我走到他们两个中间伸出双手拍拍两人的肩,得意地道:“看到没?君大将军的近身卫队无影,爷叫他们黑白无常。”
程成吃惊地手扶着刀柄看着他们,显然从来不知道自己身后还跟着这么两个尾巴。阮轻云脸上的表情抽了抽,揉揉鼻子没说话。

我指着程成和阮轻云的鼻子凶巴巴地说:“这可是顶顶核心的机密哦!死也不能给主子我泄露出去!”然后又转向黑白无影,眨巴眨巴眼:“有你们将军的信没?”两人诧异地对视一眼,老老实实地对我拱手道:“回桃九爷,实是没有!如有将军寄来的信件,我二人绝不敢私藏!”

我想也是。我不满地撇撇嘴。到现在为止还是上次收过他一封信,当时也没多想就烧了。如今突然想看看也没得看。想想那些东西不留痕迹也是对的,免得给他惹麻烦。可心里不知道怎么的有点儿不舒服,有些烦躁地皱了眉头。

黑白无影“九爷可是有事?可否让我等传信?还是九爷自己写下书信一封,由我等给大将军传回去?”

对啊!他没写给我,我可以写给他啊!我眼睛一亮,当即索要了绢帛和笔墨,到一旁的大石头上琢磨着边想边写了起来。刚提笔又转了转心思。他不写信,是不是觉得信件传递不安全?以防万一,还是不要叫他在燕国的名字了吧。再提笔又顿住,再以防万一的话,干脆信里的话也写得隐晦一点吧。只要把爷要带的话带到就得了。

想了想,开始飞快地落笔。

“丑丑,问你个事儿。爷前段时间睡了一个美人。分开之后爷竟然想起这美人好几回。看见有人发誓爷想起,有姑娘跟爷表白爷也想起,这会儿莫名其妙地又想起。你说,这事儿该不是有什么不对吧?爷老家有个说法,说是一个人莫名其妙地总是感应到谁,总有缘故。你说,是不是这美人有什么不妥?”
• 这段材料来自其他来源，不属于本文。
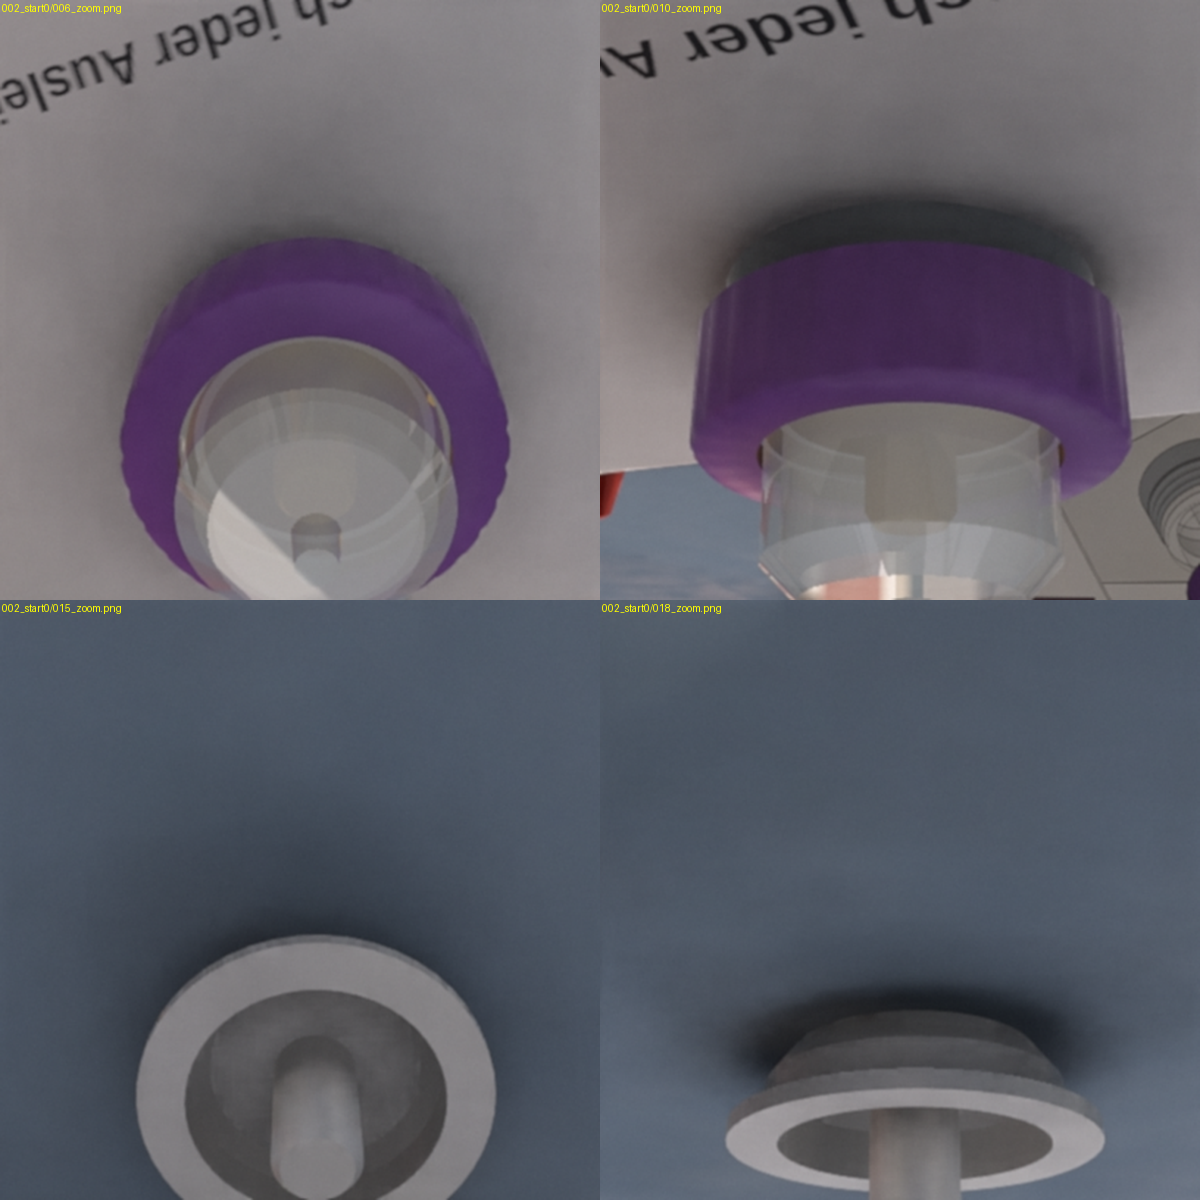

信写好了,刚要交给黑白无影,瞅了他们一会儿,我忽然又改了主意。重新打开绢帛又添了几句:“黑白兄弟你收回去吧,不用让他们老跟着了。爷又不跑,你留着自己用。”反正我接下来要去哪儿,先找谁后找谁都给君息烨说过了,他要找我的踪迹很容易。既然他那边步步惊心的样子,何必浪费两个身手这么好的属下。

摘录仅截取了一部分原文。